Money from problematic banks is nearly always transferred abroad – in 80% of all bank bankruptcies. The question arises – in order to solve the problems of “bad” banks, wasn’t it possible to sharpen the Central Bank’s supervision to prevent actions which led to such losses that would later need to be either directly covered by the state, or the Deposit Insurance Agency, or the revived Bank Sector Consolidation Fund (in turn funded by the Central Bank itself)? In addition, the supervisor’s bureaucratic reporting requirements are constantly multiplying. As it turns out, tonnes of “correct” reports don’t solve the problem. For example, it was found that the cost of bonds in Otkritie’s balance sheets had been inflated vis-à-vis their real value, which could easily have been traced by simply checking Bloomberg. But this simple fraud was overlooked in the “many tonnes” of formal reports.

BinBank, in turn, was enthusiastically engaged in cleaning up problematic banks in the hope of making money out of it, rather than, let’s say, earning on loans to real SMEs. In the end, these banks they were “towing along” have threatened BinBank’s existence.

The excessive reporting (the likes of which is unimaginable in the financial world of developed countries) imposed on banks by the Central Bank, tax authorities and RosFinMonitoring (which oversees the legality of currency transactions in particular) raises banks‘ expenses and forces them to employ extra staff members. There are five times more employees per credit unit in Russian banks than in the United States. Work efficiency in Russian banking is 9(!) times lower than in “boring”, unhurried Finland. There are also enormous constraints and bans on credit terms and conditions, which are not particularly simple or attractive in Russia anyway. In typical Russian style, these excessive restrictions have led to increased “shady dealings” and risky transactions.
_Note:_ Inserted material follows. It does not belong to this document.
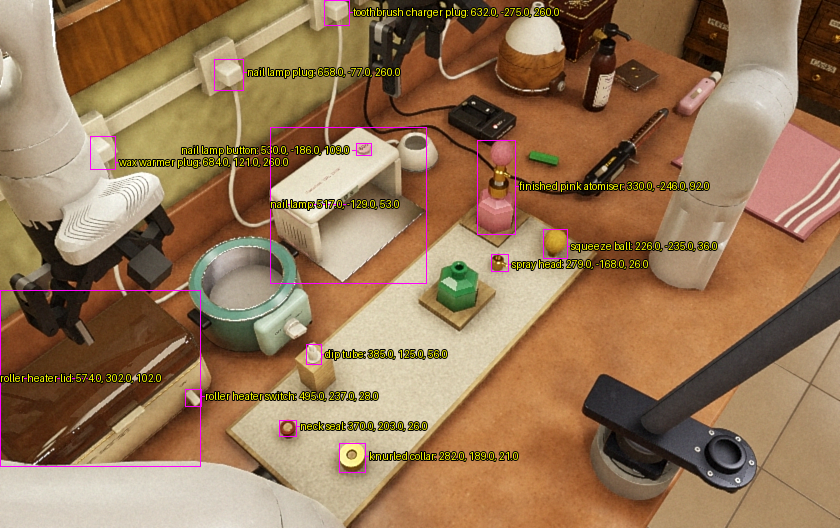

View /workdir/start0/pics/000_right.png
Within the context of the whole Russian economy falling under state control in recent years, the problems of the largest Russian private banks seem, to some degree, natural. It is becoming more and more difficult for private entrepreneurs to work: they face a heavy tax burden, administrative pressure, pressure from the security agencies, and the still unpredictable and rather bad investment climate in the country. The government’s share in the banking system’s assets is already approaching 60%, and its share of funds allocated by private individuals is nearly 70%. The share of private banks in the Russian economy is only about 1% of GDP, making it impossible to encourage investment. In fact, the entire share of financial activity in Russian GDP is less than 4% (half that of developed countries).

In the meantime, the healthy private banks which focus on lending to the real economy, not the state-owned “monsters”, could become a powerful driver for economic growth. But it doesn’t look as if this will happen in the near future.